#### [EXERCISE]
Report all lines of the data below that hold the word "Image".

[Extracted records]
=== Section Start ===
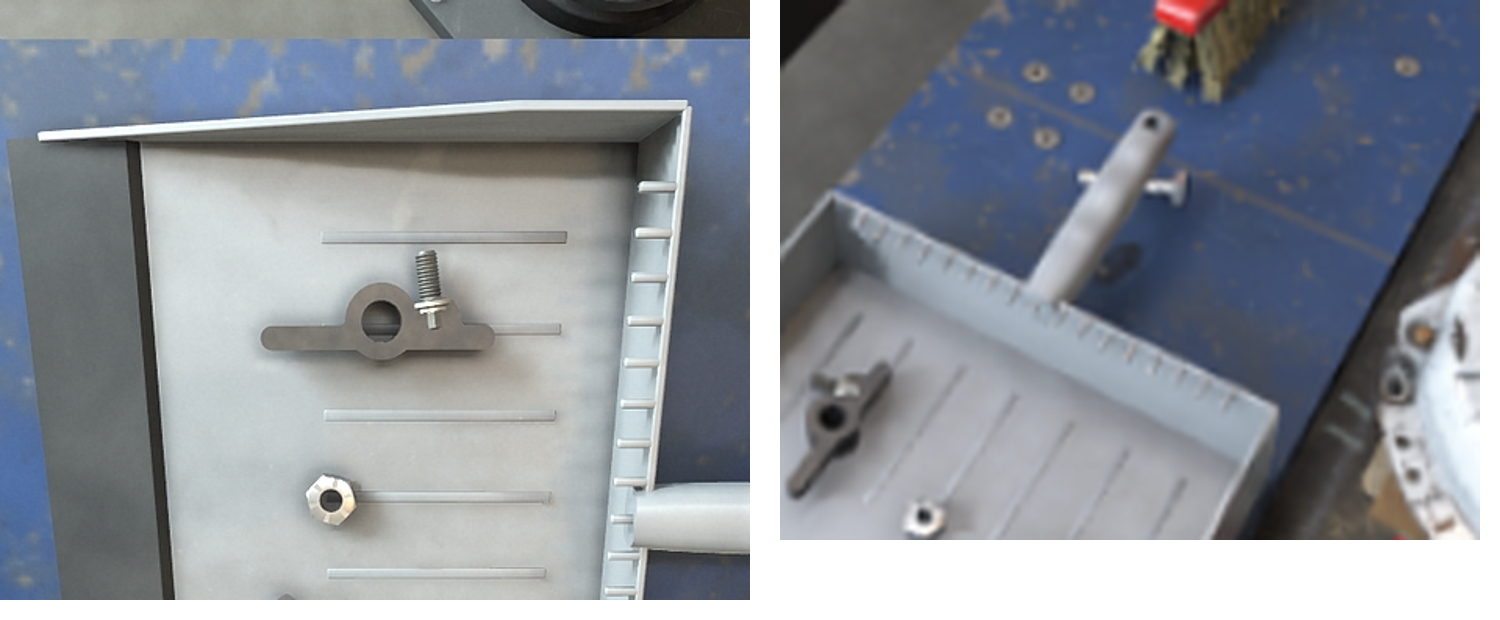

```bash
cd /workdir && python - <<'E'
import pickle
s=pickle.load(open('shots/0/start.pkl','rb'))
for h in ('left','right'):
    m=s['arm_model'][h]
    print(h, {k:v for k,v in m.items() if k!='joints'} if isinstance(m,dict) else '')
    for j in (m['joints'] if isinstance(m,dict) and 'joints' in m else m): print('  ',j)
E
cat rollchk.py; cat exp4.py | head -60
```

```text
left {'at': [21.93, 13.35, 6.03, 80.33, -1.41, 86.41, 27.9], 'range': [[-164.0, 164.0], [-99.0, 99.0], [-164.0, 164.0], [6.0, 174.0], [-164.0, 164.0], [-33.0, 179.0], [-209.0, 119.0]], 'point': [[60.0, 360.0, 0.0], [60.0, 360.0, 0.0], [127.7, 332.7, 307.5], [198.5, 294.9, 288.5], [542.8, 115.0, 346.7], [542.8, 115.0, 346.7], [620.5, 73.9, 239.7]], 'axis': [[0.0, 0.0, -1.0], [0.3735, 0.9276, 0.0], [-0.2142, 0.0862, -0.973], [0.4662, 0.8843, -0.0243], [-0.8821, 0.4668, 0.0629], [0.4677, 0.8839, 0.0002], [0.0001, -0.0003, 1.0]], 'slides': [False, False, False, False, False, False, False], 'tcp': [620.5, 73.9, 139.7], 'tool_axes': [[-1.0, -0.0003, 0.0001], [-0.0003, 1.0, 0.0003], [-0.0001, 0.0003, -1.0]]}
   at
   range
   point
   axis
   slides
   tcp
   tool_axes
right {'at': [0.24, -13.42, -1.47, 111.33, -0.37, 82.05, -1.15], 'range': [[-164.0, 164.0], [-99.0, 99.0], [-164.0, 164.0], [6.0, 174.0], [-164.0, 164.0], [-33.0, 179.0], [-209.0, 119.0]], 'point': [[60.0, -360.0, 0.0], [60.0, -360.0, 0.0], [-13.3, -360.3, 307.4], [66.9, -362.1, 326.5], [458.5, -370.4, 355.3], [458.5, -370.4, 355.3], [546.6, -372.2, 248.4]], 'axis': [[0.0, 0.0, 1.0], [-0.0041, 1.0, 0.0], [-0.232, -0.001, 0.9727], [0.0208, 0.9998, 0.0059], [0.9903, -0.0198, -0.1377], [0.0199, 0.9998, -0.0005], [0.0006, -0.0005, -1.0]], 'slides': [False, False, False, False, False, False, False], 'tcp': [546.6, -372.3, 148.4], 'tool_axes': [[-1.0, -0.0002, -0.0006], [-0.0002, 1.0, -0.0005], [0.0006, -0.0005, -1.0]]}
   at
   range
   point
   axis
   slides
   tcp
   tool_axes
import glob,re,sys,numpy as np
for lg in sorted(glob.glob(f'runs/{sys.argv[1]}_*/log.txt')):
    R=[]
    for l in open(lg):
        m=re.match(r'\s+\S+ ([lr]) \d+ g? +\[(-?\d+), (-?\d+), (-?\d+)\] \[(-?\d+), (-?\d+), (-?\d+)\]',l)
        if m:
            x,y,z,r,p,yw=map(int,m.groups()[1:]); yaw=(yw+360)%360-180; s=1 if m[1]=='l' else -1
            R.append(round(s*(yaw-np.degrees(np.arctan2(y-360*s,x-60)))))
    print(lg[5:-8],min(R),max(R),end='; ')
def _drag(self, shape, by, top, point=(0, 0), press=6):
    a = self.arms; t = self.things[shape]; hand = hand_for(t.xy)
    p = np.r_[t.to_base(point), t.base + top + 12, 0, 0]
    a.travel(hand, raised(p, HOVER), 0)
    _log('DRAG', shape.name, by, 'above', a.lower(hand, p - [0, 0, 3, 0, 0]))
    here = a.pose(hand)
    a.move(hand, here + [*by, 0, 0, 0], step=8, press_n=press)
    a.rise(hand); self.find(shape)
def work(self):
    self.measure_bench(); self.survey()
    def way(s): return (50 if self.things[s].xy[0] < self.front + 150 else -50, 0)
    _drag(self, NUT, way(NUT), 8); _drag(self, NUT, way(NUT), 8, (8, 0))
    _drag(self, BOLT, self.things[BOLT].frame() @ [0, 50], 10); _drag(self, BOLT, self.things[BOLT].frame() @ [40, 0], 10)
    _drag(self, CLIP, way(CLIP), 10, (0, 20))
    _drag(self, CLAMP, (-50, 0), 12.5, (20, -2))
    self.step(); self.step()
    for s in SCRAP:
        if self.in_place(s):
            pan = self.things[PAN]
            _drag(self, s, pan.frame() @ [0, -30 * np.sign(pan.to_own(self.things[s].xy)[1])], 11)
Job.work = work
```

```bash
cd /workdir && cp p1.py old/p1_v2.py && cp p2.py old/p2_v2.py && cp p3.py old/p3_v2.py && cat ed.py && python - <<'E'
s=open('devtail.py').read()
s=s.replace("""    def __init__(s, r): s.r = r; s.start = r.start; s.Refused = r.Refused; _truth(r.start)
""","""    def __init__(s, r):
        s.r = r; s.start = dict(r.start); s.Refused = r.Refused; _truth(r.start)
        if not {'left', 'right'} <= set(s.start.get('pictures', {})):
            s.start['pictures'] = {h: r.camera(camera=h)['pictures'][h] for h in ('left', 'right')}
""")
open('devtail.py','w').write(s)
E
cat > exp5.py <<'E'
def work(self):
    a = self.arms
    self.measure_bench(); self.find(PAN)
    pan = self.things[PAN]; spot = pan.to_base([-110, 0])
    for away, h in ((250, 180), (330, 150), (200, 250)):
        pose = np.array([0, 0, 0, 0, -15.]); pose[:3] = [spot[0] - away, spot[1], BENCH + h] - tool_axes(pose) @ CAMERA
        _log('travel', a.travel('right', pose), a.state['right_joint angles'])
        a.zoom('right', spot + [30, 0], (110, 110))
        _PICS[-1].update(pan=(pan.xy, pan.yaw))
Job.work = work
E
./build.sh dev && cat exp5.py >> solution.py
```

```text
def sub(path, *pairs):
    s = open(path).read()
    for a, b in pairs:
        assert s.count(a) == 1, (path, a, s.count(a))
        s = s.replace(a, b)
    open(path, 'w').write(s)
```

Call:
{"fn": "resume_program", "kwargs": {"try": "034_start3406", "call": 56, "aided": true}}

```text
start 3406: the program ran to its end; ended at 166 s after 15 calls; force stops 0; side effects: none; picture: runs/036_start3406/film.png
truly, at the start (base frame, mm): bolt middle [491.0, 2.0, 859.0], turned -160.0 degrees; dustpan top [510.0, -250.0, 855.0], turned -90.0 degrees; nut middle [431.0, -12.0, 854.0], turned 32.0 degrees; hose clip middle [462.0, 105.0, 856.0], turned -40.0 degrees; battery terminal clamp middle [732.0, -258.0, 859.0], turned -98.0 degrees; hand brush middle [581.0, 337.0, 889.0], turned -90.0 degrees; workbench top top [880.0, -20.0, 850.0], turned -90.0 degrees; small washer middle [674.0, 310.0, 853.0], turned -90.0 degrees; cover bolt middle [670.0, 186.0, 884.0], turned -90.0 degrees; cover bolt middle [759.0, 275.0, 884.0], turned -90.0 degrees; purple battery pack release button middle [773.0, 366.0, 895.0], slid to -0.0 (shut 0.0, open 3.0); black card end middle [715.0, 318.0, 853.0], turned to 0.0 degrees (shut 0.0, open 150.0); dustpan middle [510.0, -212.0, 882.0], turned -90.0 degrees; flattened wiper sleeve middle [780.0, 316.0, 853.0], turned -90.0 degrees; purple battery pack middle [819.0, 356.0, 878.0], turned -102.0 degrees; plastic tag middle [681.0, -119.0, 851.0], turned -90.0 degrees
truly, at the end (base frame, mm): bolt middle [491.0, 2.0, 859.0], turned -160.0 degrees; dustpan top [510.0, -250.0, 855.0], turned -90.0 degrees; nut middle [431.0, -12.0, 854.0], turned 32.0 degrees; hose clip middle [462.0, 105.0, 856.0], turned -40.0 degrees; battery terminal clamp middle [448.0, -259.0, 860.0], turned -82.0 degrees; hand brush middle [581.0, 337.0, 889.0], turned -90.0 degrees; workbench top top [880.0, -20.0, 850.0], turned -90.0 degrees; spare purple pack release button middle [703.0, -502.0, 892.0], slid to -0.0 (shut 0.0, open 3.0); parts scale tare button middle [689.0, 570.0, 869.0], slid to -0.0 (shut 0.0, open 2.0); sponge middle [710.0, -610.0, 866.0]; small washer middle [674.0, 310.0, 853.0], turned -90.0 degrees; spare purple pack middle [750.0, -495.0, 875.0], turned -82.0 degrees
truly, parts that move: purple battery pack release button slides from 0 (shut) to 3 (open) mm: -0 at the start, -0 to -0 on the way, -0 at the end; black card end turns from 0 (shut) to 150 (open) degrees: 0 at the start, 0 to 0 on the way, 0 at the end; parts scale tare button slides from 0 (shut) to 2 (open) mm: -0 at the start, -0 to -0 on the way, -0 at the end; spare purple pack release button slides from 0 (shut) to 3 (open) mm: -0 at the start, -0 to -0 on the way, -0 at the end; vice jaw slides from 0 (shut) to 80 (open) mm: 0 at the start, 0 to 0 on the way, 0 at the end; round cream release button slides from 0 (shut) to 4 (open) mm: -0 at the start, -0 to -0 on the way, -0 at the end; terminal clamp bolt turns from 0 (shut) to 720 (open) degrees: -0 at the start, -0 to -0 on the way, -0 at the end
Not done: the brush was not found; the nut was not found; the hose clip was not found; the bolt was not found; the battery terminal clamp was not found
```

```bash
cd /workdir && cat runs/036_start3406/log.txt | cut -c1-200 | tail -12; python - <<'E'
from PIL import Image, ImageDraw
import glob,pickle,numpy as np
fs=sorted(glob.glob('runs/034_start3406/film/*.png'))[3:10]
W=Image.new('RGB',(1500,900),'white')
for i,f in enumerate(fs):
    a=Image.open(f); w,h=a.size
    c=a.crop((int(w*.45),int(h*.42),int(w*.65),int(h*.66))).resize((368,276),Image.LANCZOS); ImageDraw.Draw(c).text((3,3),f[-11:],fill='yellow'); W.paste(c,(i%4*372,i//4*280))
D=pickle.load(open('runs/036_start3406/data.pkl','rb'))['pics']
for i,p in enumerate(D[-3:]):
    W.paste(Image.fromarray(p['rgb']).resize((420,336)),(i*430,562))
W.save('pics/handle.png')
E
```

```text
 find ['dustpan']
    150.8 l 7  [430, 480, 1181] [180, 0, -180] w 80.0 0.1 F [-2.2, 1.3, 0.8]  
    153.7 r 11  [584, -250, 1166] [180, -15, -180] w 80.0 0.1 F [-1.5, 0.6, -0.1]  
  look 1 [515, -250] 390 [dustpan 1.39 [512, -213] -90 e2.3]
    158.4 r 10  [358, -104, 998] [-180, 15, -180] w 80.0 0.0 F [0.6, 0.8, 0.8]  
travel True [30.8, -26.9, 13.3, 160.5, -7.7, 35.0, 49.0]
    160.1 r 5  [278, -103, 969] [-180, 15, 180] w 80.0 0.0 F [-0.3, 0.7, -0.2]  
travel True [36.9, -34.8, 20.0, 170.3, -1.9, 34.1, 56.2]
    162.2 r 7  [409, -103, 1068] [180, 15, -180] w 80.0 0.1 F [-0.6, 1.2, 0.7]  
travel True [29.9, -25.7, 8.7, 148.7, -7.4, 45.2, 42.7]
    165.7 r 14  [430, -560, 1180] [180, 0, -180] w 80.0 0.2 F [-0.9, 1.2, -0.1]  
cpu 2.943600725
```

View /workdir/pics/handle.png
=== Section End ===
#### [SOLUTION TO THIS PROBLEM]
from PIL import Image, ImageDraw
W=Image.new('RGB',(1500,900),'white')
    a=Image.open(f); w,h=a.size
    c=a.crop((int(w*.45),int(h*.42),int(w*.65),int(h*.66))).resize((368,276),Image.LANCZOS); ImageDraw.Draw(c).text((3,3),f[-11:],fill='yellow'); W.paste(c,(i%4*372,i//4*280))
    W.paste(Image.fromarray(p['rgb']).resize((420,336)),(i*430,562))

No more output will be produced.